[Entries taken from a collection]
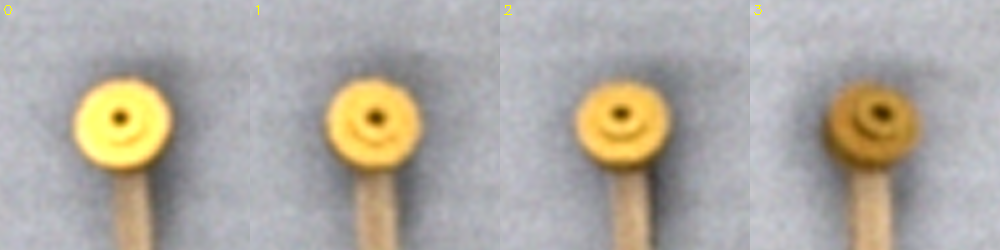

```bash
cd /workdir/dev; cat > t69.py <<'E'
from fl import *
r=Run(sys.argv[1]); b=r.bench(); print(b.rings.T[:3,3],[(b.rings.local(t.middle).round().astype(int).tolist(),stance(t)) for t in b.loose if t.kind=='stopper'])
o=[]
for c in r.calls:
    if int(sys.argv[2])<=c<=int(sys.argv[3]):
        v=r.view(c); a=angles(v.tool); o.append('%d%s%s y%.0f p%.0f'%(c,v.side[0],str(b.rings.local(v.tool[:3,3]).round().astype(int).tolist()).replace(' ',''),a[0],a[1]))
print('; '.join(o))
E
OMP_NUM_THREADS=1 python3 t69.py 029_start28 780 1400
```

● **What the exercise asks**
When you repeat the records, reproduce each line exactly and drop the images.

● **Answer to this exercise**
```bash
cd /workdir/dev; cat > t69.py <<'E'
from fl import *
r=Run(sys.argv[1]); b=r.bench(); print(b.rings.T[:3,3],[(b.rings.local(t.middle).round().astype(int).tolist(),stance(t)) for t in b.loose if t.kind=='stopper'])
o=[]
for c in r.calls:
    if int(sys.argv[2])<=c<=int(sys.argv[3]):
        v=r.view(c); a=angles(v.tool); o.append('%d%s%s y%.0f p%.0f'%(c,v.side[0],str(b.rings.local(v.tool[:3,3]).round().astype(int).tolist()).replace(' ',''),a[0],a[1]))
print('; '.join(o))
E
OMP_NUM_THREADS=1 python3 t69.py 029_start28 780 1400
```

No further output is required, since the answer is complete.